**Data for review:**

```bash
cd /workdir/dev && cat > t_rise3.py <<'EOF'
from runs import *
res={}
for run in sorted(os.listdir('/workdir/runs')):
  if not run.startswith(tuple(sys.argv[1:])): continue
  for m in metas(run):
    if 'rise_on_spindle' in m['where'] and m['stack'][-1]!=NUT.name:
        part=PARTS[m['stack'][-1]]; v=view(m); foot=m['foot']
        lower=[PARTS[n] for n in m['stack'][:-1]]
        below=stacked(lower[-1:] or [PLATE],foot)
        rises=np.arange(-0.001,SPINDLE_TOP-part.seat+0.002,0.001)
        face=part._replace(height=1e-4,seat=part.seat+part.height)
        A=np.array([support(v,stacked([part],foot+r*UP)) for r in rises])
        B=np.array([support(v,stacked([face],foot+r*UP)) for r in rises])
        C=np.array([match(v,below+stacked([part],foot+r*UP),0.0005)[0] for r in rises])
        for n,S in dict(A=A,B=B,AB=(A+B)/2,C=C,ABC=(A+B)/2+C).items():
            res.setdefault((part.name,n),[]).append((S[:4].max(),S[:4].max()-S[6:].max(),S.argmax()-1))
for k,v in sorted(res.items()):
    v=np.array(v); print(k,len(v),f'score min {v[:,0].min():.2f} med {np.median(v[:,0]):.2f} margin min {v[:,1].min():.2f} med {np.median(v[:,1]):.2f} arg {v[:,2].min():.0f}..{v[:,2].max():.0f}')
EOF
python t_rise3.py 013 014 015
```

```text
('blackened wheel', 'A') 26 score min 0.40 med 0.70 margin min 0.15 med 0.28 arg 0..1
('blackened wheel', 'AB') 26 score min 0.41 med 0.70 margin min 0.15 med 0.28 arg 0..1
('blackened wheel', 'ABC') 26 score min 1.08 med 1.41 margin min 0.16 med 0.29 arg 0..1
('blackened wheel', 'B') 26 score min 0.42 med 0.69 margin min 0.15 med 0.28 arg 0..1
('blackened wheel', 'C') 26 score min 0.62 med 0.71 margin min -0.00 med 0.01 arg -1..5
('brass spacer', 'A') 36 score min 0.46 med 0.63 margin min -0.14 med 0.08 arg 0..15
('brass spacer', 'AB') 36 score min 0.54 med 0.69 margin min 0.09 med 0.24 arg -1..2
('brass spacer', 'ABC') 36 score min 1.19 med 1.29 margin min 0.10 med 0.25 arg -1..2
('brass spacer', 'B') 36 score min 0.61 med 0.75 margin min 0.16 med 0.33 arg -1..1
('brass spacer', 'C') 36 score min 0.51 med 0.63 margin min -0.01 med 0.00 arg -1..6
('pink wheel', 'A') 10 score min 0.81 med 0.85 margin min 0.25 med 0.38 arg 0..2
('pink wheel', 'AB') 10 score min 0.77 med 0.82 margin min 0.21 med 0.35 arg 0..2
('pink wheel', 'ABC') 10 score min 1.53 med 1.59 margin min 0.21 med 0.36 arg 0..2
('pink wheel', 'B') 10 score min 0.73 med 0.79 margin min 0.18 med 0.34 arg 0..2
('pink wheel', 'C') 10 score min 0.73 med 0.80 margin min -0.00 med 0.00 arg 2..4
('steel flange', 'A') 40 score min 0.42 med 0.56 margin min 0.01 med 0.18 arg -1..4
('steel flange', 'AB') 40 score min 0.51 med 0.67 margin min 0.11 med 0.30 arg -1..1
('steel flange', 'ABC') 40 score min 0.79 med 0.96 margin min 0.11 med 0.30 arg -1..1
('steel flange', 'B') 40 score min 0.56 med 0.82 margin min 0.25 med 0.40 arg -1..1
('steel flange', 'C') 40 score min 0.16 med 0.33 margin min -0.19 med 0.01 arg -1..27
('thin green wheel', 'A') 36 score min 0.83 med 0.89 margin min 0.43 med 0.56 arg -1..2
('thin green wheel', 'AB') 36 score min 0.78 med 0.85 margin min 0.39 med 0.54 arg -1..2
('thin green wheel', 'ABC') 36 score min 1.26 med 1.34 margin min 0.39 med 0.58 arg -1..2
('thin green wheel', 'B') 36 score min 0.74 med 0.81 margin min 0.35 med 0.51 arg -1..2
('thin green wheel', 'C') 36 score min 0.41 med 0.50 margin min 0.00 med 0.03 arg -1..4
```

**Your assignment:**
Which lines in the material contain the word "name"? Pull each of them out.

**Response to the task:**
    if 'rise_on_spindle' in m['where'] and m['stack'][-1]!=NUT.name:
            res.setdefault((part.name,n),[]).append((S[:4].max(),S[:4].max()-S[6:].max(),S.argmax()-1))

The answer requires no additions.